Changing the narrator
I think Me Too, Black Lives Matter, Idle No More have been about changing the story by changing who tells the story. They are not just storytelling projects — storytelling is at the centre of them. They are about historically-silenced populations, whether it's women talking about sexual violence, gender violence and discrimination, or people of colour talking about the ways that they have been murdered, marginalized, impoverished, exiled.
The silencing is crucial to those projects. You have to shut people up before you can do terrible things to them. We have a legal system, in both of our countries, that has given too much credibility and audibility to perpetrators and not enough to victims. We told the stories of Canada and the United States in terms of wonderful noble conquests, discovery and nation-building; and not in terms of genocide in places that already had people.
Anger
If we could replace fossil fuels [with anger], we would have a great supply. But I think, a bit like fossil fuels, we should probably keep it in the ground. This is a tricky thing to say because … white man's anger is often valorized as legitimate and appropriate in a show of strength, [while] people of colour are seen often as scary. Women are seen as bad at being women if they are angry. We are supposed to be sweet and comforting. So I want equal opportunity access to anger.

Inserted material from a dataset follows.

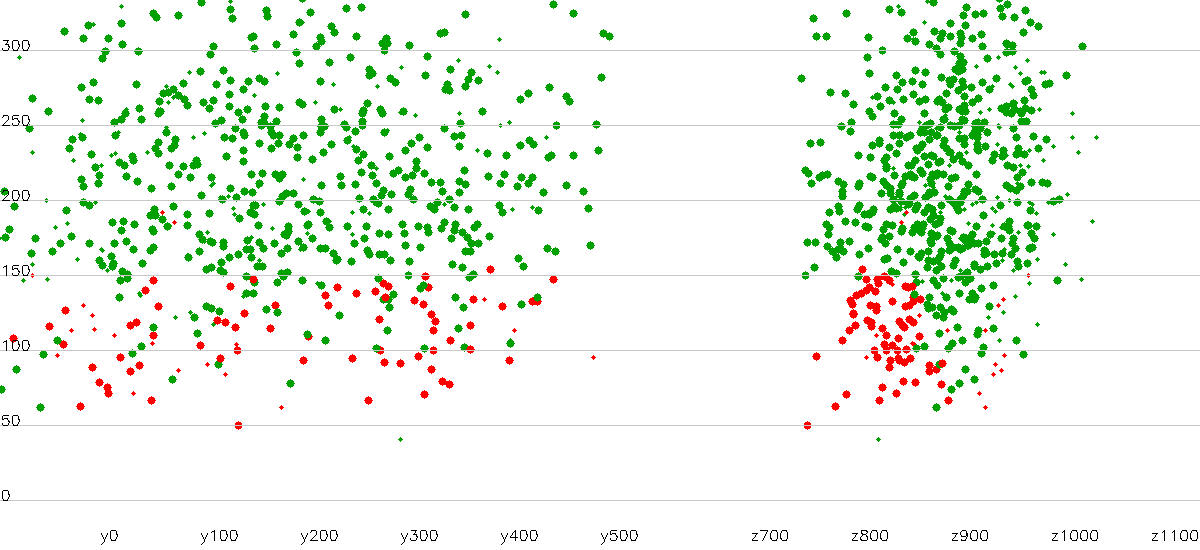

At the same time, to be angry is a terrible state to be in. It shuts down your mind. It feels terrible.
Anger and indignation are the easiest emotions to stir up. And it's a way to get people. When you get angry, you lock onto what you are angry about, and they have got you hooked. It's a cheap emotion. I think hope, generosity, perspective and love are so much more valuable, and a little more complicated to stir up. But not impossible.
I think that we are in a world that has been ramped up by economic pressure and social media, where people feel more isolated, more pressured, more perilous. And that all those things make people really tense. And fear and sadness are often expressed as anger. Anger is the safe way to experience danger and not acknowledge it.
That does not mean that this anger is an authentic expression that we should revere. It means we should look at the root causes and try and change them — whether it means justice, better conversations across difference, or a great beautiful slowdown where we can pay more attention to what matters, and also not have to scurry so hard to pay the rent and feed the kids.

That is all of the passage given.